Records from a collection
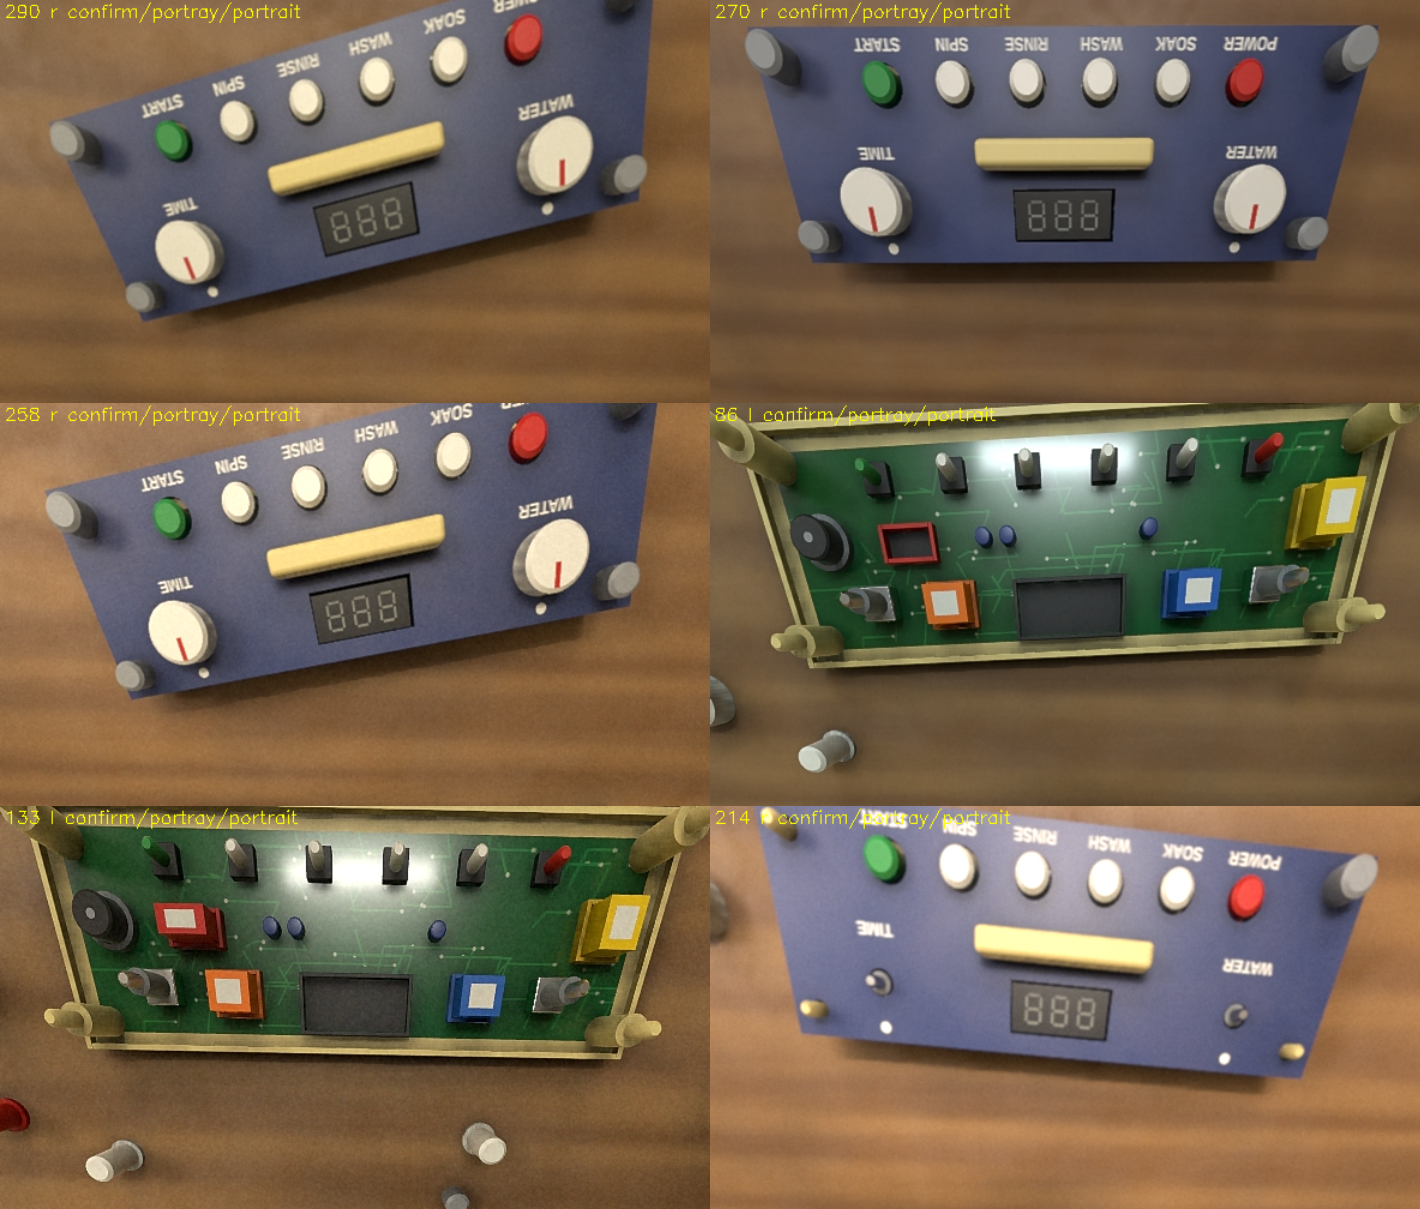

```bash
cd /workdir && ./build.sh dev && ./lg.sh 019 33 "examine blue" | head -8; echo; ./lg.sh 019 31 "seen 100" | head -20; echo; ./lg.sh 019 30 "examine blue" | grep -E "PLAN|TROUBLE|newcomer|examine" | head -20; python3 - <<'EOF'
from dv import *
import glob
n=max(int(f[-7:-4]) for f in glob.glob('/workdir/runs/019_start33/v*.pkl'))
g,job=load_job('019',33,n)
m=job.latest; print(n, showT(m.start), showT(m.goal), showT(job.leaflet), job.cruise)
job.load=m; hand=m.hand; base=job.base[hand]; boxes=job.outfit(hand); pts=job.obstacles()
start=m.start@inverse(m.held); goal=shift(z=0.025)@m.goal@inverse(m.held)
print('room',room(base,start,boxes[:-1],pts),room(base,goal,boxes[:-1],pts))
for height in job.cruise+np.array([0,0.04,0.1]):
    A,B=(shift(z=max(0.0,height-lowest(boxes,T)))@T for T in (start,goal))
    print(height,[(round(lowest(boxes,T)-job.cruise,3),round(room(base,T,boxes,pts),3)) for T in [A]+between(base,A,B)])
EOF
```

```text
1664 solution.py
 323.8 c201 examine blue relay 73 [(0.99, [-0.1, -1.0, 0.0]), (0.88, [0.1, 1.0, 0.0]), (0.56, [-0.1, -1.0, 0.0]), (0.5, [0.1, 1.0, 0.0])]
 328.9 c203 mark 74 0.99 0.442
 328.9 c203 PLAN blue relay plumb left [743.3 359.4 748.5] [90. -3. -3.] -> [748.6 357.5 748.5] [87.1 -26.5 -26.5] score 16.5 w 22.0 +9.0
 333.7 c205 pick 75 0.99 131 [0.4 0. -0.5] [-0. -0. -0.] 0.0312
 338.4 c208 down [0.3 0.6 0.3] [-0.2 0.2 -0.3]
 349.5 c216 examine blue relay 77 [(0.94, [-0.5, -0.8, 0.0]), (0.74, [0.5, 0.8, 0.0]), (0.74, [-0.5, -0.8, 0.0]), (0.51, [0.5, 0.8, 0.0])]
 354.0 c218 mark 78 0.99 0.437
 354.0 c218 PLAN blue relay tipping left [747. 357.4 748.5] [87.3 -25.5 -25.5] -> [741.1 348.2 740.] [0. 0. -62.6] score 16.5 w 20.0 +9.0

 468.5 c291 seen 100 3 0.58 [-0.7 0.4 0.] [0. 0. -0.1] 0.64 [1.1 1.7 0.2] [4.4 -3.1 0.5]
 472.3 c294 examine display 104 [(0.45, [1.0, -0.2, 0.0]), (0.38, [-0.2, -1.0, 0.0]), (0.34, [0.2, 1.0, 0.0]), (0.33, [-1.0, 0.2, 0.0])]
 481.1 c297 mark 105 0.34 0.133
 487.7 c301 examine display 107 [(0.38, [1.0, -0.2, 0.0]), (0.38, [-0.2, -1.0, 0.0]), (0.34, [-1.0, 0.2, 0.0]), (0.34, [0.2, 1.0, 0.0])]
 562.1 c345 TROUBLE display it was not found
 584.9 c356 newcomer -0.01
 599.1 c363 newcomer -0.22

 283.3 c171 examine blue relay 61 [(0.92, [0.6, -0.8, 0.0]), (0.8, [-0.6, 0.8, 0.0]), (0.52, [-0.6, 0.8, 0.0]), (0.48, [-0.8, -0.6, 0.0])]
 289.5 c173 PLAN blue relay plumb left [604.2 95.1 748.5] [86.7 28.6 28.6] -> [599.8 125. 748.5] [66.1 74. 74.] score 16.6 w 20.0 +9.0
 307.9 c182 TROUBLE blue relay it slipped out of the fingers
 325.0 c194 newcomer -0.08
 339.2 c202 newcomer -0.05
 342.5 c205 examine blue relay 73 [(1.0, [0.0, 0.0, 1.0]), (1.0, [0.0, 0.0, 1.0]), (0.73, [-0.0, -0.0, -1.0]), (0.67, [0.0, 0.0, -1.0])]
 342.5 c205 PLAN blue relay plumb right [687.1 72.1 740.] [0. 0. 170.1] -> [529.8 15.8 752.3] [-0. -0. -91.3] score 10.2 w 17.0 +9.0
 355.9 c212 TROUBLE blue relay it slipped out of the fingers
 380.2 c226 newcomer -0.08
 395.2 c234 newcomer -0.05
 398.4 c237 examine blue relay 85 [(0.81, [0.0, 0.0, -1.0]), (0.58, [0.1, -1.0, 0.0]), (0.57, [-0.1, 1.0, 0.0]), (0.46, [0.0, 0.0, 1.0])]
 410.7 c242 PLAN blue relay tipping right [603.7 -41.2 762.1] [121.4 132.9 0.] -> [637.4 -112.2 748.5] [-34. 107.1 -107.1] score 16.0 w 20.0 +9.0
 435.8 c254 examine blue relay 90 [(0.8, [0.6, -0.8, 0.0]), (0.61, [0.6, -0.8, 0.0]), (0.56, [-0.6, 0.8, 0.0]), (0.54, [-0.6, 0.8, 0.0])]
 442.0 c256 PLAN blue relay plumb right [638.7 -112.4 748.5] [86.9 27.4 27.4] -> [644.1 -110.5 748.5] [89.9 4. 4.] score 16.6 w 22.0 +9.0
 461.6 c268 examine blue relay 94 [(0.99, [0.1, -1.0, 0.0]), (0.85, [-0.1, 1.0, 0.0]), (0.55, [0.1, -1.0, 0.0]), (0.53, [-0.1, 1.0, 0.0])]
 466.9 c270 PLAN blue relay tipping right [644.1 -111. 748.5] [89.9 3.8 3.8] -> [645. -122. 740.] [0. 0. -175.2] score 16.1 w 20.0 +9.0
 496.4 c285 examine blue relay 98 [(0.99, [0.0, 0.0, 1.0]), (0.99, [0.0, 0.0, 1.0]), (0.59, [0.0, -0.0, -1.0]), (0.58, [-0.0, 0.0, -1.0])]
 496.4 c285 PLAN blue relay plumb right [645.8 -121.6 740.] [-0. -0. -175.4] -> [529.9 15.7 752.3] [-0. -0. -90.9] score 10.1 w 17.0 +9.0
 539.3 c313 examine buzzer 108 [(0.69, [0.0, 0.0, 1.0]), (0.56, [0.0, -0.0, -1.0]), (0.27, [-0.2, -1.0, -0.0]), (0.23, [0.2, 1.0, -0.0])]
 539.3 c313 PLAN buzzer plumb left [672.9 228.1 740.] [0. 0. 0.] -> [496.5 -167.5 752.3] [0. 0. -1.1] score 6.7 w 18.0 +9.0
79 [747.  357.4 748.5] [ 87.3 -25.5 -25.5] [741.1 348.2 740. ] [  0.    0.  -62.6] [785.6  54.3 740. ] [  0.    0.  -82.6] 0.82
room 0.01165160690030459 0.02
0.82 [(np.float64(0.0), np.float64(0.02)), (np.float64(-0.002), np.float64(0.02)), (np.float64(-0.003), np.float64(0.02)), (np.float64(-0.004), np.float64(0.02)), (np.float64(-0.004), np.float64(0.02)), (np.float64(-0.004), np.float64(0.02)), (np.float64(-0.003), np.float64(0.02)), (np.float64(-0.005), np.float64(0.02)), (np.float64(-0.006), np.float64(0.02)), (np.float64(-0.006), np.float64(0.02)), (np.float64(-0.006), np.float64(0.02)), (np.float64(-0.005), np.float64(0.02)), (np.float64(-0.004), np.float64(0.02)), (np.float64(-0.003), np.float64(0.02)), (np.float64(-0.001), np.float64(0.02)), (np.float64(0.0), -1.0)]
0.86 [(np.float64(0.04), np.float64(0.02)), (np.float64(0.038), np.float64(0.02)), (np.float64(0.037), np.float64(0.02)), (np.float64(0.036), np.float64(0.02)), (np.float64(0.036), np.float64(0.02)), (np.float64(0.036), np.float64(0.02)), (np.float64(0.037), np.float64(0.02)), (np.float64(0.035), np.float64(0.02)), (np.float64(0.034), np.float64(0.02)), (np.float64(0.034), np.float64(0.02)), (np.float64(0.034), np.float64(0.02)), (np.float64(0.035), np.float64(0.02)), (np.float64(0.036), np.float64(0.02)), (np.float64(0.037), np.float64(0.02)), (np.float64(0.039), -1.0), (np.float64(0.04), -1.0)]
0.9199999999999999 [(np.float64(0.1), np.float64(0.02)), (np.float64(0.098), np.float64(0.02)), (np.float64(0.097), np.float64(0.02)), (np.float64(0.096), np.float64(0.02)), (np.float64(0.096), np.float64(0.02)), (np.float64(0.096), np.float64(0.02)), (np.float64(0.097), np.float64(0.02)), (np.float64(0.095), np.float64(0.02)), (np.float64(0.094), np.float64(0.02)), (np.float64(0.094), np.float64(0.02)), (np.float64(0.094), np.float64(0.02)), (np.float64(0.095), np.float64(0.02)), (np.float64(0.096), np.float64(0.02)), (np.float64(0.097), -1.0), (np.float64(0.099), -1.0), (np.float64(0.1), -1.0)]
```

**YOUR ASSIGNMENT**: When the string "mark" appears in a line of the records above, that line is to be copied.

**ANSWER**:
 328.9 c203 mark 74 0.99 0.442
 354.0 c218 mark 78 0.99 0.437
 481.1 c297 mark 105 0.34 0.133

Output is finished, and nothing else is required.